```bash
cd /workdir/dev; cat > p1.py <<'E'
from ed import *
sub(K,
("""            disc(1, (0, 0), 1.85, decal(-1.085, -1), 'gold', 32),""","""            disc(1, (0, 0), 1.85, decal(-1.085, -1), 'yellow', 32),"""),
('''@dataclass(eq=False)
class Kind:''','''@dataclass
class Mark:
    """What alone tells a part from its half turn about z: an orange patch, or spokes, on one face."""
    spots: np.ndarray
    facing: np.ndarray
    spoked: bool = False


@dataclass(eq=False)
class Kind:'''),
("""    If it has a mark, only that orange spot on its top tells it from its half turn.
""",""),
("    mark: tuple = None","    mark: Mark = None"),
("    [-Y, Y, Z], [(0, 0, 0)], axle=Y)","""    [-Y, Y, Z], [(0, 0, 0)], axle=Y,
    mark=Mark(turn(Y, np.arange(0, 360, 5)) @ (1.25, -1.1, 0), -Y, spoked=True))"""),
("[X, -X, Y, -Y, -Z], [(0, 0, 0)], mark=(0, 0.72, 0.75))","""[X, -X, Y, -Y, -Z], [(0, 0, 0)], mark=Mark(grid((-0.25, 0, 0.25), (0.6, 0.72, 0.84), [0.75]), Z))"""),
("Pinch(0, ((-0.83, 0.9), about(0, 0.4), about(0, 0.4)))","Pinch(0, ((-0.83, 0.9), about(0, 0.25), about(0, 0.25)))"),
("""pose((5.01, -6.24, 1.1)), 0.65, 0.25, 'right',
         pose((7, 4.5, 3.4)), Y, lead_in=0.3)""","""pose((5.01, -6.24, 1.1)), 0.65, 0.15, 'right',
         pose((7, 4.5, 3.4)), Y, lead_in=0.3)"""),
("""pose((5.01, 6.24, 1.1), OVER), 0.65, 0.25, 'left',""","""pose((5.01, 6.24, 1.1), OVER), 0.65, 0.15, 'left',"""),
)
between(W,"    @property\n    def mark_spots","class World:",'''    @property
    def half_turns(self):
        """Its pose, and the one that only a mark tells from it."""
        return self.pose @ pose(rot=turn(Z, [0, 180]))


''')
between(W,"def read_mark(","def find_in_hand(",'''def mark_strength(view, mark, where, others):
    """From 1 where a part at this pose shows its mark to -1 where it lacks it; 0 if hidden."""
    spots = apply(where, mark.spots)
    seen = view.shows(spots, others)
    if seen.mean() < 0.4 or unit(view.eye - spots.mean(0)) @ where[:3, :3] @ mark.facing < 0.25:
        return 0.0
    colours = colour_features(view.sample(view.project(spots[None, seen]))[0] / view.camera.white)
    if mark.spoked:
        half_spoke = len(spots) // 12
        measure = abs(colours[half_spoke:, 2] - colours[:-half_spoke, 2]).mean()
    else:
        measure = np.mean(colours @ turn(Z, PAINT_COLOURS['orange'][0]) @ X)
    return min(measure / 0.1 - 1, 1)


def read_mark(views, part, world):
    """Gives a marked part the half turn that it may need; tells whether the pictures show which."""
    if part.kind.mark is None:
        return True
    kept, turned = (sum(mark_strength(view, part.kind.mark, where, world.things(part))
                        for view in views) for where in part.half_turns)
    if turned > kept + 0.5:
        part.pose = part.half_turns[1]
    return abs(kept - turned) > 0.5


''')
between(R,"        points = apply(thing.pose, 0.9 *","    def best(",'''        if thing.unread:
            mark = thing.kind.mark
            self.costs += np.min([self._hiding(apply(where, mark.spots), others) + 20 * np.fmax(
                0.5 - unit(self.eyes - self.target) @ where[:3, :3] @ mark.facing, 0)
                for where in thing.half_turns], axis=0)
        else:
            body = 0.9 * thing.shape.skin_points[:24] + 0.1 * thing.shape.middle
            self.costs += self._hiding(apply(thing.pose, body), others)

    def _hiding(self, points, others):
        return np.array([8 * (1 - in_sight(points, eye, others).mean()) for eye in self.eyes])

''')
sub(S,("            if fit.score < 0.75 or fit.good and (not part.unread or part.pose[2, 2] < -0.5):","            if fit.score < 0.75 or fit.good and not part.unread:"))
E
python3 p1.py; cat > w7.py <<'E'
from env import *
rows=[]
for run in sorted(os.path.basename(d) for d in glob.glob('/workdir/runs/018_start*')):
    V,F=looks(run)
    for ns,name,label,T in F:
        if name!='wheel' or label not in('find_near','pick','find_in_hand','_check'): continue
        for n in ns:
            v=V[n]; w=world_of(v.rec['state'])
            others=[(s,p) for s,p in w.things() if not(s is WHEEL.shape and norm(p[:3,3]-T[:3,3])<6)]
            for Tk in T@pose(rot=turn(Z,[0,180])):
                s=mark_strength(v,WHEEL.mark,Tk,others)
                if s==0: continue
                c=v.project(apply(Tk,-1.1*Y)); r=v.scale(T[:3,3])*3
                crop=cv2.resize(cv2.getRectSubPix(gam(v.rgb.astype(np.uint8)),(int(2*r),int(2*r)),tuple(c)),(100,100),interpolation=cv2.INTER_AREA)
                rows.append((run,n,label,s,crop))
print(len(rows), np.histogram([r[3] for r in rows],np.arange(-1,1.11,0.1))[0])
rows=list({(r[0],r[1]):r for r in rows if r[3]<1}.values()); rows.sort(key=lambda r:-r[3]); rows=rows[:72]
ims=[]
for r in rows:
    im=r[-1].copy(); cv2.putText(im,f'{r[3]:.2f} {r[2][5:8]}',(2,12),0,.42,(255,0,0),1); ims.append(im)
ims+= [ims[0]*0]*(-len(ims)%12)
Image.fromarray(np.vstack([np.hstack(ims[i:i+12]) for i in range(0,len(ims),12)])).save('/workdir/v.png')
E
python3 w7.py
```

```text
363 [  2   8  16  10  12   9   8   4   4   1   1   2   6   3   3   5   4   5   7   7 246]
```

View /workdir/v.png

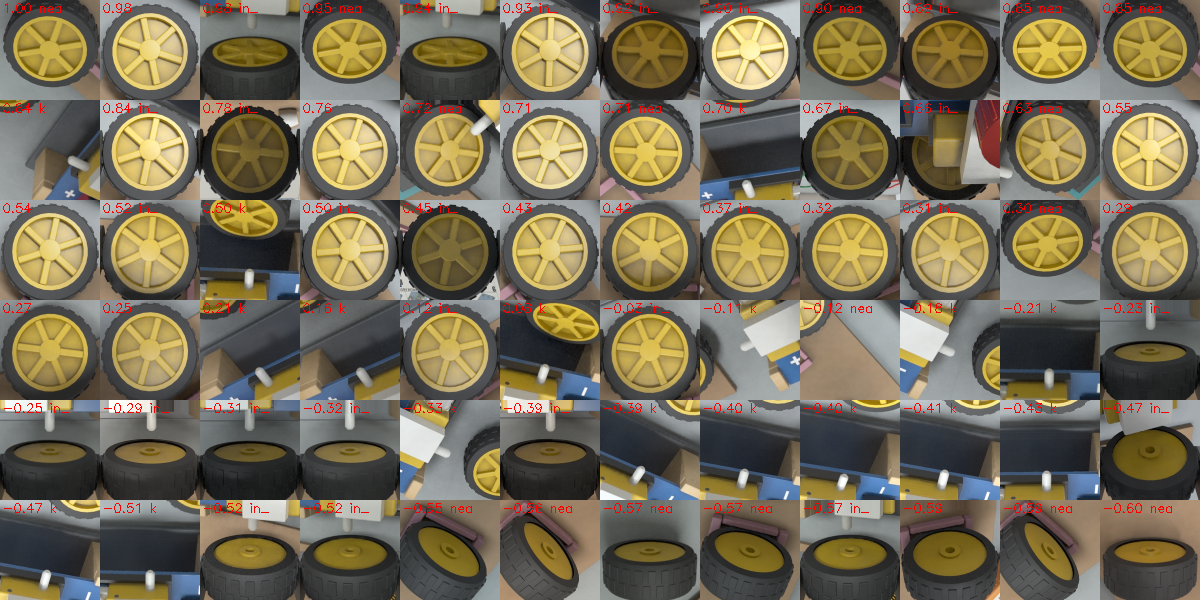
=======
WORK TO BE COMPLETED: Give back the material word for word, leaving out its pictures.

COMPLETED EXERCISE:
```bash
cd /workdir/dev; cat > p1.py <<'E'
from ed import *
sub(K,
("""            disc(1, (0, 0), 1.85, decal(-1.085, -1), 'gold', 32),""","""            disc(1, (0, 0), 1.85, decal(-1.085, -1), 'yellow', 32),"""),
('''@dataclass(eq=False)
class Kind:''','''@dataclass
class Mark:
    """What alone tells a part from its half turn about z: an orange patch, or spokes, on one face."""
    spots: np.ndarray
    facing: np.ndarray
    spoked: bool = False


@dataclass(eq=False)
class Kind:'''),
("""    If it has a mark, only that orange spot on its top tells it from its half turn.
""",""),
("    mark: tuple = None","    mark: Mark = None"),
("    [-Y, Y, Z], [(0, 0, 0)], axle=Y)","""    [-Y, Y, Z], [(0, 0, 0)], axle=Y,
    mark=Mark(turn(Y, np.arange(0, 360, 5)) @ (1.25, -1.1, 0), -Y, spoked=True))"""),
("[X, -X, Y, -Y, -Z], [(0, 0, 0)], mark=(0, 0.72, 0.75))","""[X, -X, Y, -Y, -Z], [(0, 0, 0)], mark=Mark(grid((-0.25, 0, 0.25), (0.6, 0.72, 0.84), [0.75]), Z))"""),
("Pinch(0, ((-0.83, 0.9), about(0, 0.4), about(0, 0.4)))","Pinch(0, ((-0.83, 0.9), about(0, 0.25), about(0, 0.25)))"),
("""pose((5.01, -6.24, 1.1)), 0.65, 0.25, 'right',
         pose((7, 4.5, 3.4)), Y, lead_in=0.3)""","""pose((5.01, -6.24, 1.1)), 0.65, 0.15, 'right',
         pose((7, 4.5, 3.4)), Y, lead_in=0.3)"""),
("""pose((5.01, 6.24, 1.1), OVER), 0.65, 0.25, 'left',""","""pose((5.01, 6.24, 1.1), OVER), 0.65, 0.15, 'left',"""),
)
between(W,"    @property\n    def mark_spots","class World:",'''    @property
    def half_turns(self):
        """Its pose, and the one that only a mark tells from it."""
        return self.pose @ pose(rot=turn(Z, [0, 180]))


''')
between(W,"def read_mark(","def find_in_hand(",'''def mark_strength(view, mark, where, others):
    """From 1 where a part at this pose shows its mark to -1 where it lacks it; 0 if hidden."""
    spots = apply(where, mark.spots)
    seen = view.shows(spots, others)
    if seen.mean() < 0.4 or unit(view.eye - spots.mean(0)) @ where[:3, :3] @ mark.facing < 0.25:
        return 0.0
    colours = colour_features(view.sample(view.project(spots[None, seen]))[0] / view.camera.white)
    if mark.spoked:
        half_spoke = len(spots) // 12
        measure = abs(colours[half_spoke:, 2] - colours[:-half_spoke, 2]).mean()
    else:
        measure = np.mean(colours @ turn(Z, PAINT_COLOURS['orange'][0]) @ X)
    return min(measure / 0.1 - 1, 1)


def read_mark(views, part, world):
    """Gives a marked part the half turn that it may need; tells whether the pictures show which."""
    if part.kind.mark is None:
        return True
    kept, turned = (sum(mark_strength(view, part.kind.mark, where, world.things(part))
                        for view in views) for where in part.half_turns)
    if turned > kept + 0.5:
        part.pose = part.half_turns[1]
    return abs(kept - turned) > 0.5


''')
between(R,"        points = apply(thing.pose, 0.9 *","    def best(",'''        if thing.unread:
            mark = thing.kind.mark
            self.costs += np.min([self._hiding(apply(where, mark.spots), others) + 20 * np.fmax(
                0.5 - unit(self.eyes - self.target) @ where[:3, :3] @ mark.facing, 0)
                for where in thing.half_turns], axis=0)
        else:
            body = 0.9 * thing.shape.skin_points[:24] + 0.1 * thing.shape.middle
            self.costs += self._hiding(apply(thing.pose, body), others)

    def _hiding(self, points, others):
        return np.array([8 * (1 - in_sight(points, eye, others).mean()) for eye in self.eyes])

''')
sub(S,("            if fit.score < 0.75 or fit.good and (not part.unread or part.pose[2, 2] < -0.5):","            if fit.score < 0.75 or fit.good and not part.unread:"))
E
python3 p1.py; cat > w7.py <<'E'
from env import *
rows=[]
for run in sorted(os.path.basename(d) for d in glob.glob('/workdir/runs/018_start*')):
    V,F=looks(run)
    for ns,name,label,T in F:
        if name!='wheel' or label not in('find_near','pick','find_in_hand','_check'): continue
        for n in ns:
            v=V[n]; w=world_of(v.rec['state'])
            others=[(s,p) for s,p in w.things() if not(s is WHEEL.shape and norm(p[:3,3]-T[:3,3])<6)]
            for Tk in T@pose(rot=turn(Z,[0,180])):
                s=mark_strength(v,WHEEL.mark,Tk,others)
                if s==0: continue
                c=v.project(apply(Tk,-1.1*Y)); r=v.scale(T[:3,3])*3
                crop=cv2.resize(cv2.getRectSubPix(gam(v.rgb.astype(np.uint8)),(int(2*r),int(2*r)),tuple(c)),(100,100),interpolation=cv2.INTER_AREA)
                rows.append((run,n,label,s,crop))
print(len(rows), np.histogram([r[3] for r in rows],np.arange(-1,1.11,0.1))[0])
rows=list({(r[0],r[1]):r for r in rows if r[3]<1}.values()); rows.sort(key=lambda r:-r[3]); rows=rows[:72]
ims=[]
for r in rows:
    im=r[-1].copy(); cv2.putText(im,f'{r[3]:.2f} {r[2][5:8]}',(2,12),0,.42,(255,0,0),1); ims.append(im)
ims+= [ims[0]*0]*(-len(ims)%12)
Image.fromarray(np.vstack([np.hstack(ims[i:i+12]) for i in range(0,len(ims),12)])).save('/workdir/v.png')
E
python3 w7.py
```

```text
363 [  2   8  16  10  12   9   8   4   4   1   1   2   6   3   3   5   4   5   7   7 246]
```

View /workdir/v.png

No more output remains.